Romans 8:28 says  “For in all things, God works for the good of those who love Him, those who are called according to His purpose.”  And what is that purpose?  Paul tells us in v. 29:  “For those whom He foreknew He also predestined to be conformed to the image of His Son, in order that He might be the firstborn among many brothers.”  Our ultimate good – the good that God is working for through every situation in life that comes our way – is that we become more and more like Christ.  No matter our situation, then, no matter our circumstances, we can walk in hope that that good is being accomplished.  No matter what man’s intentions may be, no matter the apparent origin of our circumstances, we can have absolute trust in God’s intentions for us in them.

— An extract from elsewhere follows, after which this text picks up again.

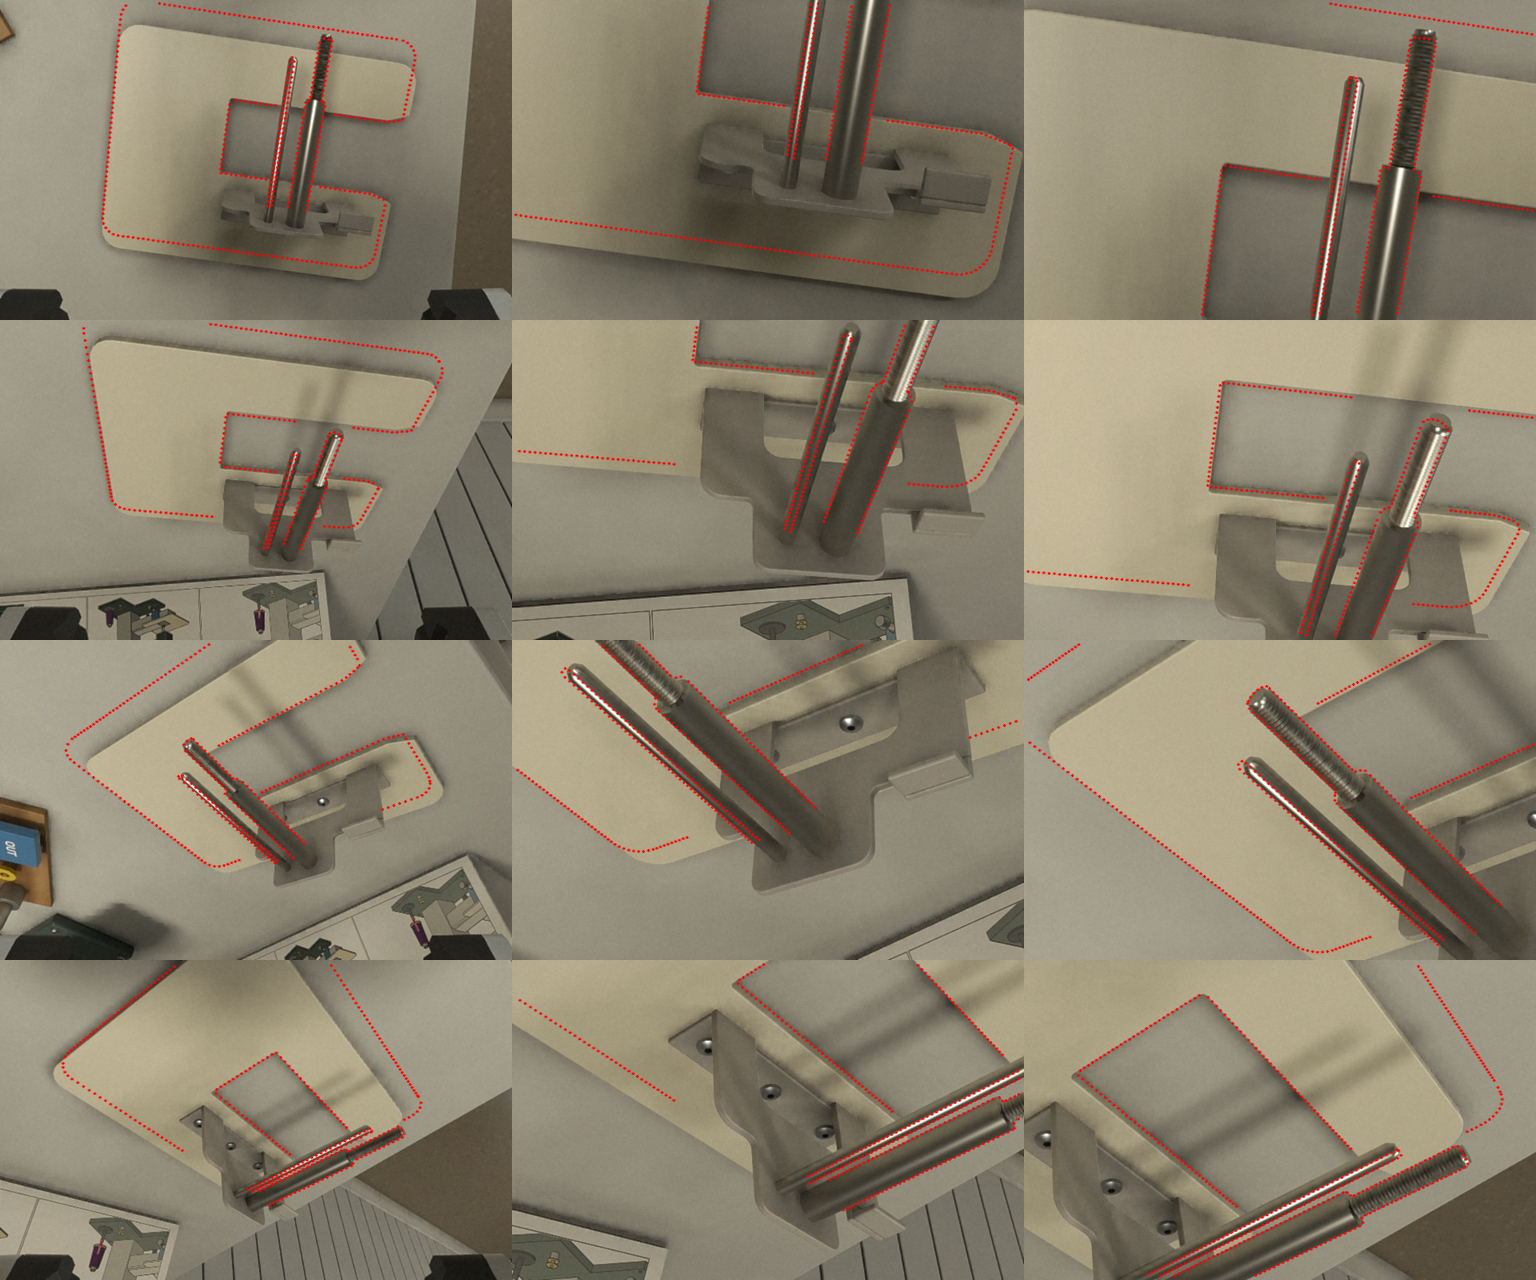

And as for His ability to carry out His will…  Remember the Lord’s question to Abraham, after Sara laughed at the idea of having a baby?  “Is anything too hard for the Lord?”  With God all things – ALL things – are possible.  The universe was created by His Word.  The barren have given birth.  The lame have walked, the blind have seen, the dead have risen, the Good News has been preached to the poor.   He has fed the thousands and calmed storms.  He orchestrates the heavens, calls the stars by name, orders the seasons.  He calls forth wind and rain, sunshine and frost.  He sustains all of life, from the simplest amoeba to the most complex of his creations, man.  The Savior has died and resurrected and ascended, conquering death and Hell and the power of sin FOREVER.  We can walk in hope that He is able – no matter what, no matter how, no matter where, no matter who.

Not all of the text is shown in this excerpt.